New figures today show England is the fattest country in the EU. Now Professor Julian Le Grand, chairman of Health England, hopes to encourage people to improve their diets, give up smoking and exercise more.

He proposed the introduction of a smoking permit, which smokers would be required to show each time they bought tobacco. It is then their choice to go smoke free and not buy a permit.

Le Grand is not just some fringe wacko - he’s a wacko who used to be an aide to Tony Blair. 

This is what you get when you cede control of your body to the government.  The government then controls you and your body - because they know what is best for you and the collective.  It is starting to sound like the Borg.

The federal government is not the federal government

Posted by Brian on October 15th, 2007

From the AP:

Three telecommunications companies have declined to tell Congress whether they gave U.S. intelligence agencies access to Americans’ phone and computer records without court orders, citing White House objections and national security.

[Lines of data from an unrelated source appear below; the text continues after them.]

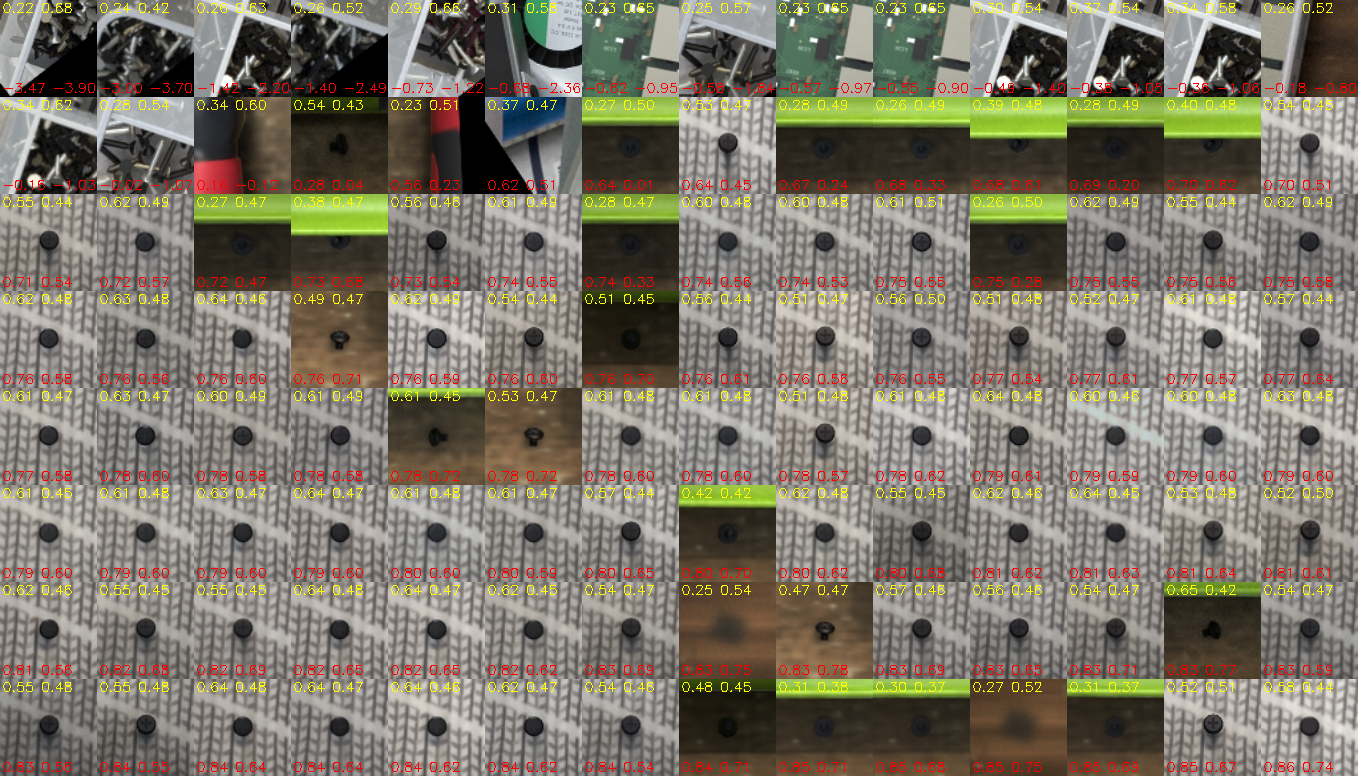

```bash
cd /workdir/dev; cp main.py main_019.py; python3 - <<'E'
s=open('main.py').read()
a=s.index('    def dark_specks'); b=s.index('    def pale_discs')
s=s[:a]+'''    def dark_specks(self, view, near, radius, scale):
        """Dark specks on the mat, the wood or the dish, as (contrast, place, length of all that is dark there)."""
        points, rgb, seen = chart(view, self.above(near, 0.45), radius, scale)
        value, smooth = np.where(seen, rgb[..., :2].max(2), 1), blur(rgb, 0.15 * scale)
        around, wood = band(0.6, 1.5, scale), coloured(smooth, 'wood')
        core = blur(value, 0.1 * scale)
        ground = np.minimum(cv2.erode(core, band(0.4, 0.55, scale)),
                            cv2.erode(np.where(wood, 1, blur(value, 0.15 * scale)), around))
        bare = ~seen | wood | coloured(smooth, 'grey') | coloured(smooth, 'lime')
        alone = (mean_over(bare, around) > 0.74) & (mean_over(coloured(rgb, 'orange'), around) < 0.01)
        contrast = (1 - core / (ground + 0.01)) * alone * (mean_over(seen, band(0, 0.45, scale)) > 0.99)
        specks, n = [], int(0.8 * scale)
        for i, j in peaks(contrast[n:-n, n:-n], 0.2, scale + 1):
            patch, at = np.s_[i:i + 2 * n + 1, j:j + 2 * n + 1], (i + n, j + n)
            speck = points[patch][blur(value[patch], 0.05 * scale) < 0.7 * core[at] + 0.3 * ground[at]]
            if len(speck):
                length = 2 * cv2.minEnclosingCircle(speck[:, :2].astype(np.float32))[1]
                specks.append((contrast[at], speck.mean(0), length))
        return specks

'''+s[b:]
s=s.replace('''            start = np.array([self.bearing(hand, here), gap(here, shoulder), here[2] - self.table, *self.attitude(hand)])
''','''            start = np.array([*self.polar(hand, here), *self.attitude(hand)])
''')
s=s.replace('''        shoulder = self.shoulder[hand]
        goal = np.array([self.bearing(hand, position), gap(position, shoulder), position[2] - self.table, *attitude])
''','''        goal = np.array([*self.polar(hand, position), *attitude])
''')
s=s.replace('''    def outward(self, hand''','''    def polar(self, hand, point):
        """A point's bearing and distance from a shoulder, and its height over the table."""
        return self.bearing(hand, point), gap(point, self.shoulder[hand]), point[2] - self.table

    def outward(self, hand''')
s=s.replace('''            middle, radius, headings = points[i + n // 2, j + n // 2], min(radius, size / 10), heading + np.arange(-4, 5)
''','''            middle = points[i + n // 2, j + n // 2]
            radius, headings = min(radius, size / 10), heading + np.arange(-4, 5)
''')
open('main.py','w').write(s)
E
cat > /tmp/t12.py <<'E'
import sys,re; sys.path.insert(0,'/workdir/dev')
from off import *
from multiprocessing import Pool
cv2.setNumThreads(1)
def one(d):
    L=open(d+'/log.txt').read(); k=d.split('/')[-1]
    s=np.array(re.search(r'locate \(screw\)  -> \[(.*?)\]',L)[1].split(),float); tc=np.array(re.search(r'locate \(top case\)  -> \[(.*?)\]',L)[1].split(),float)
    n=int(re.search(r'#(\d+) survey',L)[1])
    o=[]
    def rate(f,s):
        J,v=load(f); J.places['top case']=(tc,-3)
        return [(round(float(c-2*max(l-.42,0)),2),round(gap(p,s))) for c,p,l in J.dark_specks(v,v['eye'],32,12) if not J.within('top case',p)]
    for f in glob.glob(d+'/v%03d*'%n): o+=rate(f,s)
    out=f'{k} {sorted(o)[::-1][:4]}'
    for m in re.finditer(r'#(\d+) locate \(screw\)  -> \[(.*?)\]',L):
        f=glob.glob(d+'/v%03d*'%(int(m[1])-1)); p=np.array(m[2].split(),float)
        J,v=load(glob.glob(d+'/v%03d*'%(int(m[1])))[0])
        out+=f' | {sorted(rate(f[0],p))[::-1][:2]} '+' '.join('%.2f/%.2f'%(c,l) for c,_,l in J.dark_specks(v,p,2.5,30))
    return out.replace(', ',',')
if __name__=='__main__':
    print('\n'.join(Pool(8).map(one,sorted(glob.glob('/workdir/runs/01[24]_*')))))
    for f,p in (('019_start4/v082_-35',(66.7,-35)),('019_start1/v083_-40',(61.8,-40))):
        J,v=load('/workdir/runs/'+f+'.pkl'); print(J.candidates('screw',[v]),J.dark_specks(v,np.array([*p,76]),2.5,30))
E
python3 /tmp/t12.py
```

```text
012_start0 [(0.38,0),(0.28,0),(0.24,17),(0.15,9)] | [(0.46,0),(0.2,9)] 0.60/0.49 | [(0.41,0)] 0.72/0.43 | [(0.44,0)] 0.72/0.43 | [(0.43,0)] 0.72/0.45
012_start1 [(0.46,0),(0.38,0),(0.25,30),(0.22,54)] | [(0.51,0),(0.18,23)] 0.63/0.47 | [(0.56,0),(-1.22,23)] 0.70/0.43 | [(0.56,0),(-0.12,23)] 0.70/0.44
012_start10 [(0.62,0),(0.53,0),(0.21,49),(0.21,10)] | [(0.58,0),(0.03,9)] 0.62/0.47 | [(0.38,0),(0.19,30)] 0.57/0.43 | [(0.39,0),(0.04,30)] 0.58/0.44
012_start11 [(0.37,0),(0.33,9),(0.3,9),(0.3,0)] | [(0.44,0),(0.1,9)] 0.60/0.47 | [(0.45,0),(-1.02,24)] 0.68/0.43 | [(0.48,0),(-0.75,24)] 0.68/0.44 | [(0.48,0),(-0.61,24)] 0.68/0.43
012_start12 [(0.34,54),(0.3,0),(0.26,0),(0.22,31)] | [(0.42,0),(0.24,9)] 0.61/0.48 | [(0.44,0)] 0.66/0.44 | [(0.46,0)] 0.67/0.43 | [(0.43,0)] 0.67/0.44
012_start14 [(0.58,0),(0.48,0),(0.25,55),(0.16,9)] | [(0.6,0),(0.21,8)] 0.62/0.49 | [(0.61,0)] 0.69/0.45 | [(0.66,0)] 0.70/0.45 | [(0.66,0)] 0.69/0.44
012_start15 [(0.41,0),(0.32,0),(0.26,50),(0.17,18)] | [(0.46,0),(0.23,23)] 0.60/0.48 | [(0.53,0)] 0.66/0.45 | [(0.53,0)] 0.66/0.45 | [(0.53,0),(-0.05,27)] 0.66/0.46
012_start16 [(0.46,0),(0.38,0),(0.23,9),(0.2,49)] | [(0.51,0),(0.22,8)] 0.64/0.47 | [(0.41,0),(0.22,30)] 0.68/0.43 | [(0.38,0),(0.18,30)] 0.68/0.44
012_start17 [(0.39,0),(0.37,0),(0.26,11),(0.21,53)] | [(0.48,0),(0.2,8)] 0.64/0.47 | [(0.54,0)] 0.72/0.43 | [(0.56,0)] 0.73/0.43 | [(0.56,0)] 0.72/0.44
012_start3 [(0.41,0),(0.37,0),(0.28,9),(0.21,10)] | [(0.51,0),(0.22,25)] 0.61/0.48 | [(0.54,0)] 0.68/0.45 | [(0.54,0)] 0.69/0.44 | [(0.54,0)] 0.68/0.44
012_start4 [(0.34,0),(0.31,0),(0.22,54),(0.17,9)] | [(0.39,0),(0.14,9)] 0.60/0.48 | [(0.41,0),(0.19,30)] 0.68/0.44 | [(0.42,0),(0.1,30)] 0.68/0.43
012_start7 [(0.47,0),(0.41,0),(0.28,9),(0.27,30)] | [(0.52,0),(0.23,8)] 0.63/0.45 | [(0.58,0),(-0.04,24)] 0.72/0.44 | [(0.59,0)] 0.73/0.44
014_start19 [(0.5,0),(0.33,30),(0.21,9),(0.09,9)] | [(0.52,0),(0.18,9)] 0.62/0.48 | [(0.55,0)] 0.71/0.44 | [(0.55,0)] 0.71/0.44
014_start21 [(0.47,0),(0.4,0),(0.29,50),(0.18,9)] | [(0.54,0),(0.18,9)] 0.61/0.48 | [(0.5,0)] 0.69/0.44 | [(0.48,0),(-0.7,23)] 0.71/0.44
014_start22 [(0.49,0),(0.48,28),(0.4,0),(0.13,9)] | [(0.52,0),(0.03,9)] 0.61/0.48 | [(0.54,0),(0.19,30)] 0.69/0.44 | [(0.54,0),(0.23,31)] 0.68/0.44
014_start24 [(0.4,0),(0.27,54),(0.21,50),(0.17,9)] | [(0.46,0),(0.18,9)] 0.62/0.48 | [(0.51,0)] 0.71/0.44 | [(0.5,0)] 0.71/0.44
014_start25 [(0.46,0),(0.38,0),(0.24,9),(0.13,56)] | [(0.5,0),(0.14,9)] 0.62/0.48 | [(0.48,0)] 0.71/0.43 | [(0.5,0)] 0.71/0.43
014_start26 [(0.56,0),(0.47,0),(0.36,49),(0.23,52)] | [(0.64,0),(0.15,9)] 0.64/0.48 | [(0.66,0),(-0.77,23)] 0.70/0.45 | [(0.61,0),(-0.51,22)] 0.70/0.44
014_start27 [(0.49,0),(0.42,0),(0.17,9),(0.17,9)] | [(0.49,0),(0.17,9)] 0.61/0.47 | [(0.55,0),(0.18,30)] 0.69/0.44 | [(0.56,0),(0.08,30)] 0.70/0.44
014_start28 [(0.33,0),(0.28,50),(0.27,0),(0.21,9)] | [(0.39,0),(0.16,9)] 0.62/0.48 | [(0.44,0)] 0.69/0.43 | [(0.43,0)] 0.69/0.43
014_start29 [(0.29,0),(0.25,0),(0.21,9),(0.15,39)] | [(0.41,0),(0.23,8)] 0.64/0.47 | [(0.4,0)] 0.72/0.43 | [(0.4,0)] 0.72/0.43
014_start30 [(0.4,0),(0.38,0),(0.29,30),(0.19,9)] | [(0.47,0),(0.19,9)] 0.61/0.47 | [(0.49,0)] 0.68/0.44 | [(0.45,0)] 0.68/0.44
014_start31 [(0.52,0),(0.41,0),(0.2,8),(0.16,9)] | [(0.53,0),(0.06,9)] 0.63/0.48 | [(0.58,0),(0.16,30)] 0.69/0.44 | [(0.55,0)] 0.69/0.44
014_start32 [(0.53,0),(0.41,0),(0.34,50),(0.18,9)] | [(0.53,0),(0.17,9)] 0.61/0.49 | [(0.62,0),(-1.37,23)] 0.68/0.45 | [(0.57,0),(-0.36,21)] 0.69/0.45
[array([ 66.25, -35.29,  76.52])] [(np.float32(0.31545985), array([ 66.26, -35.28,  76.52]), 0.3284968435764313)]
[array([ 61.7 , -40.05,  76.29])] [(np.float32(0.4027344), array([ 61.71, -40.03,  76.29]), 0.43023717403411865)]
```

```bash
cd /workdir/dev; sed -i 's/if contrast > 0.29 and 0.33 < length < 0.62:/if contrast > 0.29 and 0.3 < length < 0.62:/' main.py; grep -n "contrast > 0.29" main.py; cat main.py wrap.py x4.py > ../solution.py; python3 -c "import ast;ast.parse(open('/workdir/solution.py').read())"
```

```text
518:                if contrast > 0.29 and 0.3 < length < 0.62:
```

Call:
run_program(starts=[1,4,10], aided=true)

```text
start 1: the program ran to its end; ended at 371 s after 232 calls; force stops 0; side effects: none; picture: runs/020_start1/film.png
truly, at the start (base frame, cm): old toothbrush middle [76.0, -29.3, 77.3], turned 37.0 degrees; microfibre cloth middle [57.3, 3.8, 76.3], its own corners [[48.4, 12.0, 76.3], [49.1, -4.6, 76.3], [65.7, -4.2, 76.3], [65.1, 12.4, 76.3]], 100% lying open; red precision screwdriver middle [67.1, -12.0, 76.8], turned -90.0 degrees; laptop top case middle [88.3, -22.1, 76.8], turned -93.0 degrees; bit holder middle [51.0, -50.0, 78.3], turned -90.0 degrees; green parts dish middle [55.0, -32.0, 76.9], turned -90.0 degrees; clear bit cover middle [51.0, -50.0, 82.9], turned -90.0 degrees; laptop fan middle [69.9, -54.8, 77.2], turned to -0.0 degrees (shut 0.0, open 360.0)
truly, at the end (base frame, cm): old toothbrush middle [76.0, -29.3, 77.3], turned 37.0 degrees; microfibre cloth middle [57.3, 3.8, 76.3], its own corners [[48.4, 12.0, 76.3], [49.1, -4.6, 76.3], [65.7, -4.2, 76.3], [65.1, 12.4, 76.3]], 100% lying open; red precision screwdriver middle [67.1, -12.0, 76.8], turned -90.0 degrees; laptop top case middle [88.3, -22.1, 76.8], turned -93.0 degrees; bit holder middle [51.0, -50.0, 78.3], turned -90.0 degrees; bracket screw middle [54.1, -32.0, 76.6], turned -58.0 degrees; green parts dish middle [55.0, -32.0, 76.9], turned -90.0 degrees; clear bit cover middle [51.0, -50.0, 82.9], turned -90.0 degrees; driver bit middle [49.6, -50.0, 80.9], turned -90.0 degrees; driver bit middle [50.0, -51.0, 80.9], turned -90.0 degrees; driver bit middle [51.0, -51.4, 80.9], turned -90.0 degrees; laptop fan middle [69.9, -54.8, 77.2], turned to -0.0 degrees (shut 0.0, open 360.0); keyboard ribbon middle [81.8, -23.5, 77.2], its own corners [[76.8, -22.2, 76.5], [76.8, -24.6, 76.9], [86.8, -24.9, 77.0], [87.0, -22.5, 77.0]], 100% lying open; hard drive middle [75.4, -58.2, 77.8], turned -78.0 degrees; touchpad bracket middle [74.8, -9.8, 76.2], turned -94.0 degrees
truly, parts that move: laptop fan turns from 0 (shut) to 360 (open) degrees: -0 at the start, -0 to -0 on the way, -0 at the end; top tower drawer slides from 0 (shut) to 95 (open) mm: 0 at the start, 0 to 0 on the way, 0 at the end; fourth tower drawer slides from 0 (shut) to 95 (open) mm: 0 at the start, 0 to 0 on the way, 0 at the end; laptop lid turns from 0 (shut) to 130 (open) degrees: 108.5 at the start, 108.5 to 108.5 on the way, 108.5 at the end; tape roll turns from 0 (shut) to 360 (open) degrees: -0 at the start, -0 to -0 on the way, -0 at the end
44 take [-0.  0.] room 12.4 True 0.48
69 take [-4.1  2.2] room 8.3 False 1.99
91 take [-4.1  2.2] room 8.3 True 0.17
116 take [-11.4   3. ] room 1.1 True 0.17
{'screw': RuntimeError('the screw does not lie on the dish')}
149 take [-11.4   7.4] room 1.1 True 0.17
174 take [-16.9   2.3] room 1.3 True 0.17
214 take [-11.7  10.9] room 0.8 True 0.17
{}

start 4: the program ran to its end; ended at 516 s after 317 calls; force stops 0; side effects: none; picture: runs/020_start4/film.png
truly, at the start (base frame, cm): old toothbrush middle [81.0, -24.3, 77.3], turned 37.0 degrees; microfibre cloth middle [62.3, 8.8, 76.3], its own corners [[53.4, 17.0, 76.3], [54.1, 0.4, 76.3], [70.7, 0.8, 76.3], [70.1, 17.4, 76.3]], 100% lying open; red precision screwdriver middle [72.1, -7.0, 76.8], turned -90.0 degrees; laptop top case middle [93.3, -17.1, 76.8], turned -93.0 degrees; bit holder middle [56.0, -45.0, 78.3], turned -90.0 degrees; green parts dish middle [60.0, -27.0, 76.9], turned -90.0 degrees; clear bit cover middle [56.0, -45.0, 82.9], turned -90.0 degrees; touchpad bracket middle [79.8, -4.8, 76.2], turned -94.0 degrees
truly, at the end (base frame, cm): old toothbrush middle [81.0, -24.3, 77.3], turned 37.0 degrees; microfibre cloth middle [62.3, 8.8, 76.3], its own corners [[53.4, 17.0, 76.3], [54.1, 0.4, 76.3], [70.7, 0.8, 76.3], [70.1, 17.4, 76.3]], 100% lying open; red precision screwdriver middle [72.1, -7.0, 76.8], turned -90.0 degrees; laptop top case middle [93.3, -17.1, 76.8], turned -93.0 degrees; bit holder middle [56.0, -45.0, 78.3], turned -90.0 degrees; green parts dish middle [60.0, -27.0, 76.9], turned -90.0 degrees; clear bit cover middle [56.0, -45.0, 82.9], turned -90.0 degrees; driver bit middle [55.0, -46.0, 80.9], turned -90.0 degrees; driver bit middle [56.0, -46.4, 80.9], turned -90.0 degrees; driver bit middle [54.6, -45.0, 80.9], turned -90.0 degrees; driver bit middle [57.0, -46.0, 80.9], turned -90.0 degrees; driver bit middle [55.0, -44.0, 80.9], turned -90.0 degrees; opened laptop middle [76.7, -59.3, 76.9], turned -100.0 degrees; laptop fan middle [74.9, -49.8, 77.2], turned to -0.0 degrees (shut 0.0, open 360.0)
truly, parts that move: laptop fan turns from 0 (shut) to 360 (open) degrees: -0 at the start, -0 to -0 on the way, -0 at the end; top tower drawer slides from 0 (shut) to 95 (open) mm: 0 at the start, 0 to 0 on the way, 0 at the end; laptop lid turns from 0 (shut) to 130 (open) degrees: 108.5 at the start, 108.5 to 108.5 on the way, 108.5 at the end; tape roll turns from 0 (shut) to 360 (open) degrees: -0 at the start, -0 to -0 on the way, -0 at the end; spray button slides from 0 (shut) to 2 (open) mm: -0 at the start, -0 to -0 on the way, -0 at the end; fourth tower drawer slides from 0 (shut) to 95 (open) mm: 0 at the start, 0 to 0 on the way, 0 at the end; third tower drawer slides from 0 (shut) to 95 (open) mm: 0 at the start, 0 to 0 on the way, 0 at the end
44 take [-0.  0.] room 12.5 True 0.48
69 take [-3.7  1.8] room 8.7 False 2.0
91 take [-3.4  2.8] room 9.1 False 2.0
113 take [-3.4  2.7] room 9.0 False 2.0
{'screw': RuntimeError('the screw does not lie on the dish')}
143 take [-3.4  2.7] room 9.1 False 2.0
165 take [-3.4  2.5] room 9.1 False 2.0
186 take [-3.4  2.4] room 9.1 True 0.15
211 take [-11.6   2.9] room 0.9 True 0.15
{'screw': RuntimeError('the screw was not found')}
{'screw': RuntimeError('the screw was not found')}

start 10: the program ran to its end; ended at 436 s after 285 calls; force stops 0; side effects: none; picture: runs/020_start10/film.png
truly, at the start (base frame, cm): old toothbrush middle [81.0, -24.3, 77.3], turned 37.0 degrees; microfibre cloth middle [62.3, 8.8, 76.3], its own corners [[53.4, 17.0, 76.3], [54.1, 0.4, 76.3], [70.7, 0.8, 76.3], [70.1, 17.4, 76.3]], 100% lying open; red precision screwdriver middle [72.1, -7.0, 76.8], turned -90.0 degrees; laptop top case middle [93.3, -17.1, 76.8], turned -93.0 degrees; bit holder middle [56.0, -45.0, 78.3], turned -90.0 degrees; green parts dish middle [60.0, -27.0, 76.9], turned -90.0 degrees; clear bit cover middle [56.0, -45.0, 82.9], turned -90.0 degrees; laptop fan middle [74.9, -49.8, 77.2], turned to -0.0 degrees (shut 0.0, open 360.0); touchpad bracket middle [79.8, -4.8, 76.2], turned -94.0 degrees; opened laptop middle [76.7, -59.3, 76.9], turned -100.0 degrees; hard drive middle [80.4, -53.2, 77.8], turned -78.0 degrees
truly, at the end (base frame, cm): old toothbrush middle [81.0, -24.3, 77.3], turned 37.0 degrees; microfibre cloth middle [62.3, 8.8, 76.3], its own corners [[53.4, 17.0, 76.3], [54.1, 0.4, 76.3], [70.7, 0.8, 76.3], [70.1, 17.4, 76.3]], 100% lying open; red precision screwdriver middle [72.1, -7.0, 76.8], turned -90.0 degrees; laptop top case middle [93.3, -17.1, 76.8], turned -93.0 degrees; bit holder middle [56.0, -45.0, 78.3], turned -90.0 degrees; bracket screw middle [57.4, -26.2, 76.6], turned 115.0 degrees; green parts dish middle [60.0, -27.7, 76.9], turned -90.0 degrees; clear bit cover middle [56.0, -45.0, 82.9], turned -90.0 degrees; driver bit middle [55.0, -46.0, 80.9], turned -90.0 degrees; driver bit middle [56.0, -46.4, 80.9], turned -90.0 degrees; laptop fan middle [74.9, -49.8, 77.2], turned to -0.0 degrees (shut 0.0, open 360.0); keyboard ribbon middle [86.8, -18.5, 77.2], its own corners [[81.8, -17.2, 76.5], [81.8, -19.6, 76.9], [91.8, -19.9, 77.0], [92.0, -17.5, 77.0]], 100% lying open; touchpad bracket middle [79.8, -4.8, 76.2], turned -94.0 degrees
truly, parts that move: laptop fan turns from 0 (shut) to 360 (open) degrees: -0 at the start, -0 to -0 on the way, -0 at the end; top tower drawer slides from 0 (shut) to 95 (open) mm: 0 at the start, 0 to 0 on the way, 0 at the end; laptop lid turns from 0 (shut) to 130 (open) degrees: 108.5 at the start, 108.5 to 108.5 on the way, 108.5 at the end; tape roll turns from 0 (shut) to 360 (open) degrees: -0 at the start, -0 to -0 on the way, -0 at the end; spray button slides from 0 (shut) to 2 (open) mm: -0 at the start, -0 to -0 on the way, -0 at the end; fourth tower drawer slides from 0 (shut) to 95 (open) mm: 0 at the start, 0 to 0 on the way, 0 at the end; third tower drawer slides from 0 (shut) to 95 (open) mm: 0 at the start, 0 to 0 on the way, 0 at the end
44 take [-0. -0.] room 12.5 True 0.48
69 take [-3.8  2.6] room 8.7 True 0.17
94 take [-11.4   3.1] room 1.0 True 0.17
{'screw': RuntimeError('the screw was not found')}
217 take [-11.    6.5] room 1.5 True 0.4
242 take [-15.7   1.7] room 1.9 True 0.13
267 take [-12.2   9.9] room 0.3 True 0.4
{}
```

Director of National Intelligence Mike McConnell “formally invoked the state secrets privilege to prevent AT&T from either confirming or denying” any details about intelligence programs, AT&T general counsel Wayne Watts wrote in a letter to the House Energy and Commerce Committee.

Qwest and Verizon also declined to answer, saying the federal government has prohibited them from providing information, discussing or referring to any classified intelligence activities.

So, the companies told Congress, which is part of the federal government, that the federal government has prohibited it from telling the federal government what the federal government told them to do or not do.  That makes perfect sense.